9. The First-tier Tribunal also erred in law by failing to consider the weight to be given to the decision of Judge Wyman which, whilst overturned by the Upper Tribunal on Sala grounds, found that the appellant and Mr Coutinho Queiros were in a genuine and subsisting durable relationship.
10. However, the appeal was dismissed for another reason: that there was insufficient evidence that Mr Coutinho Querios was exercising Treaty rights in the UK. Neither he nor the appellant attended the hearing before the First-tier Tribunal, and the appellant and his unsigned and undated statements do not state unequivocally that he was in employment at that time, although they do state that the evidence he had submitted relating to this issue was genuine. The evidence of Mr Coutinho Queiros being a qualifying person before the First-tier Tribunal was 7 payslips from an unknown organisation, the last of which was dated March 2018 and a Lloyds bank statement for the period November 2017 to May 2018. The Lloyds bank statement does not include the payments by BACS as recorded on the payslips with the possible exception of the 29th January 2018 amount, but does include a different payment of wages from Ronald & Partners on 2nd May 2018. I find that as the most recent of this evidence related to ten months prior to the hearing before the First-tier Tribunal it could not, even if accepted as genuine, have shown on the balance of probabilities that Mr Coutinho Queiros was exercising Treaty rights at that time.

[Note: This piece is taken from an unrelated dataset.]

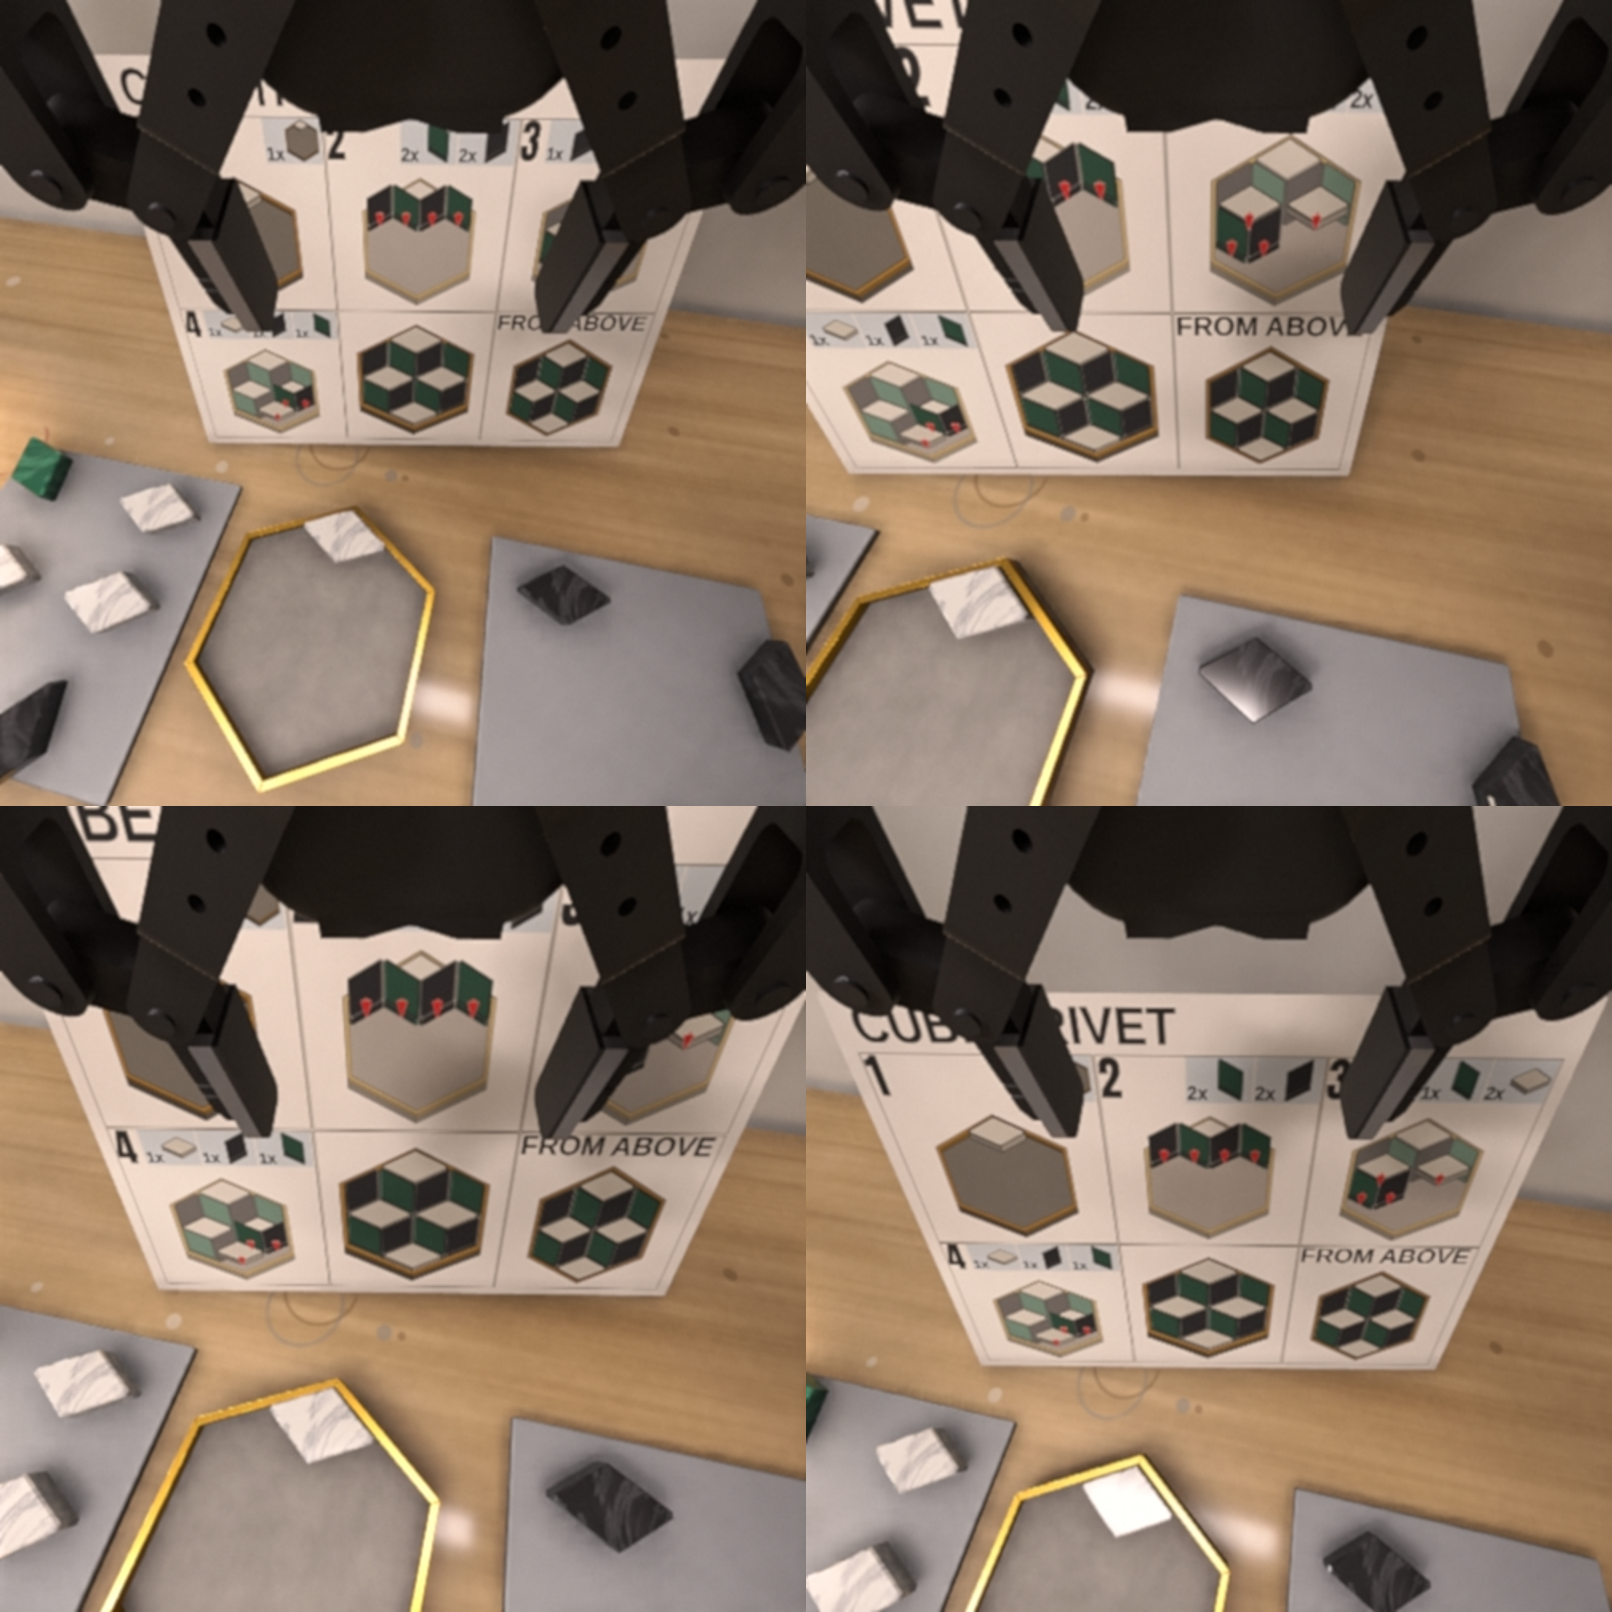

11. As a result. I find that the errors of law were not material as the appeal fell in any case to be lawfully dismissed on the basis outlined above.
Decision:
1. The making of the decision of the First-tier Tribunal involved the making of errors on a point of law.
2. I uphold the decision of the First-tier Tribunal dismissing the appeal as the errors were not ultimately material as the appeal was also rightly dismissed on the basis set out at paragraph 10 above.